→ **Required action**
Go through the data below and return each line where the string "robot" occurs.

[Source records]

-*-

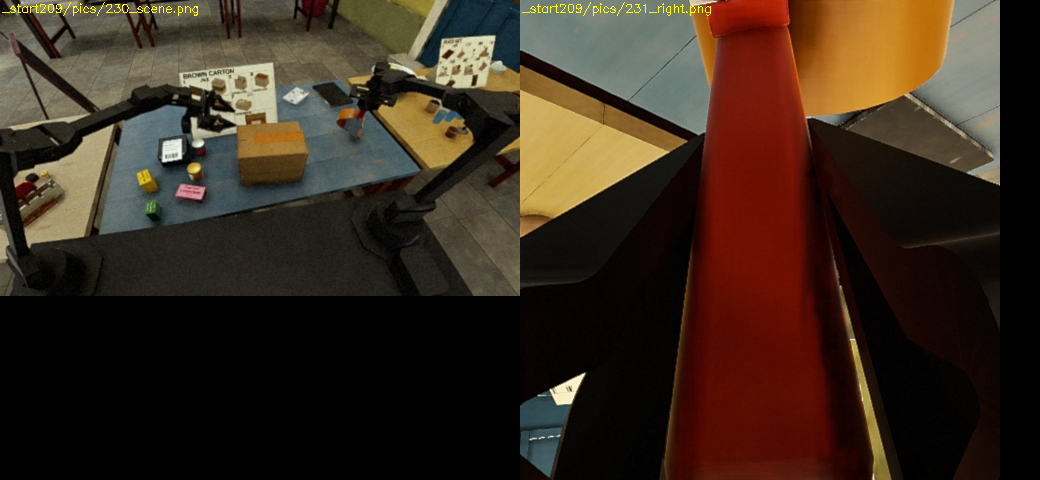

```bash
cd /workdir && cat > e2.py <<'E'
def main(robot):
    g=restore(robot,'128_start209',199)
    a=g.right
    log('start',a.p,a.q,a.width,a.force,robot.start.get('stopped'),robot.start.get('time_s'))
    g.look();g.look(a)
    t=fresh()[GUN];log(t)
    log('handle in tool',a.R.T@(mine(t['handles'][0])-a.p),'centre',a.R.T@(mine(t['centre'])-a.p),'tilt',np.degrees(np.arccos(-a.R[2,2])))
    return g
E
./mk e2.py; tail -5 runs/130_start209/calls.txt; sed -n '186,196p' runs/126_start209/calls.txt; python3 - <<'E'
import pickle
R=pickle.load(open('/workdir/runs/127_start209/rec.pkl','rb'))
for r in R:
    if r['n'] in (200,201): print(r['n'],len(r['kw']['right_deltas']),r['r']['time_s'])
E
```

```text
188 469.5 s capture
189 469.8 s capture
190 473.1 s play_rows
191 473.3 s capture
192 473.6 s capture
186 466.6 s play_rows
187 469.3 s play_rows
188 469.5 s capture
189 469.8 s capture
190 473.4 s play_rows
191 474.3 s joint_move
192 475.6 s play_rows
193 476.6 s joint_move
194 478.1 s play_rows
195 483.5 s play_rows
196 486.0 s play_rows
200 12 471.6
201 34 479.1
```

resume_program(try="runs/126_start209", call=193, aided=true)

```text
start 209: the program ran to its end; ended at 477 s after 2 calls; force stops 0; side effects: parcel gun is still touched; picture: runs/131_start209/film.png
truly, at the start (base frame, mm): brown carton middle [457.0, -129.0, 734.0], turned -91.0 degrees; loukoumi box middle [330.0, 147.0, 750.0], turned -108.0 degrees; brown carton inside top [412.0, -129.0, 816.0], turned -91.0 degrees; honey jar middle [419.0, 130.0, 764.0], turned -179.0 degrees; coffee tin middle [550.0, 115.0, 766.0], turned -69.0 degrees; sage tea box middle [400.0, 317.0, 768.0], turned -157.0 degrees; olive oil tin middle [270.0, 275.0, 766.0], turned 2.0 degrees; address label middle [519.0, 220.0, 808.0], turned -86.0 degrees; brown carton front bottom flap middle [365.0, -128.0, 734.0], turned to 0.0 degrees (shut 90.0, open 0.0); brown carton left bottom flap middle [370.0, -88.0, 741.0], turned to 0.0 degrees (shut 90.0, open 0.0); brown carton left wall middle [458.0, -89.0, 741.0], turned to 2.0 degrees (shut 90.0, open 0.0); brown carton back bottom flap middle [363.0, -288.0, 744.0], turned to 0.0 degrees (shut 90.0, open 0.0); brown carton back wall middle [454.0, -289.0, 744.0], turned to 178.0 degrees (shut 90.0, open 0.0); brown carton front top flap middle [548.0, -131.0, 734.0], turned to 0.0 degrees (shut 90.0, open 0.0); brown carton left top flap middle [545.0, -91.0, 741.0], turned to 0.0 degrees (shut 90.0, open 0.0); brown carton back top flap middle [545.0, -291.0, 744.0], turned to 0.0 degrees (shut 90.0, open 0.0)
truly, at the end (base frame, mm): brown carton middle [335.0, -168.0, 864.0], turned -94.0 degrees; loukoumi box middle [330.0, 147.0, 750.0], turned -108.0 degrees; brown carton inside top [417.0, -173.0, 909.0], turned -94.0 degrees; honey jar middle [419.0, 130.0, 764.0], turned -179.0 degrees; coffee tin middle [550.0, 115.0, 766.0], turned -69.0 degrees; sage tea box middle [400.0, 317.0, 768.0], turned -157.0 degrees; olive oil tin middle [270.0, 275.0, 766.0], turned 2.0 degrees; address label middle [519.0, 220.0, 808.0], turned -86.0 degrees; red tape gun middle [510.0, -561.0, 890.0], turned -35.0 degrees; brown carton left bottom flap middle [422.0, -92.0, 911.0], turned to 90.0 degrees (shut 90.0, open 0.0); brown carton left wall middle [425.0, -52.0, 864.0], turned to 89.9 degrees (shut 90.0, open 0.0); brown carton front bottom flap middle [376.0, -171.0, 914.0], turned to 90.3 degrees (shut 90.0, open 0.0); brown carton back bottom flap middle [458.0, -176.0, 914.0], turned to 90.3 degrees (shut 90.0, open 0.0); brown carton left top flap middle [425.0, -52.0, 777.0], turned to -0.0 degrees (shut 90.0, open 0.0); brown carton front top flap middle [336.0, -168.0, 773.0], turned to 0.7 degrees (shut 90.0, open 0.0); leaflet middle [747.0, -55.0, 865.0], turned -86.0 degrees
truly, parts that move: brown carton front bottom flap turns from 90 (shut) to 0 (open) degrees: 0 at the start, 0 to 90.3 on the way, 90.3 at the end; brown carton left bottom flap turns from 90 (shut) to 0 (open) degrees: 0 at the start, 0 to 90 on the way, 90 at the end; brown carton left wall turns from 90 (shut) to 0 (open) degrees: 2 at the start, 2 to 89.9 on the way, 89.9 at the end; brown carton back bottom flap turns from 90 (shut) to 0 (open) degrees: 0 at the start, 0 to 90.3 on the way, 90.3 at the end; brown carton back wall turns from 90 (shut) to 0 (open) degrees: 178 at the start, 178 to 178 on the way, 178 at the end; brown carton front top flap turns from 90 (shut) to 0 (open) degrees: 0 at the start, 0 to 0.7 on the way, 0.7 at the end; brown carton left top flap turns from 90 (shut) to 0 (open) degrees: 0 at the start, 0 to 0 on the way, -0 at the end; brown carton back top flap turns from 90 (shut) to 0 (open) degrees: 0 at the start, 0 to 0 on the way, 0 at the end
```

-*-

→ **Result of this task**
def main(robot):
    g=restore(robot,'128_start209',199)
    log('start',a.p,a.q,a.width,a.force,robot.start.get('stopped'),robot.start.get('time_s'))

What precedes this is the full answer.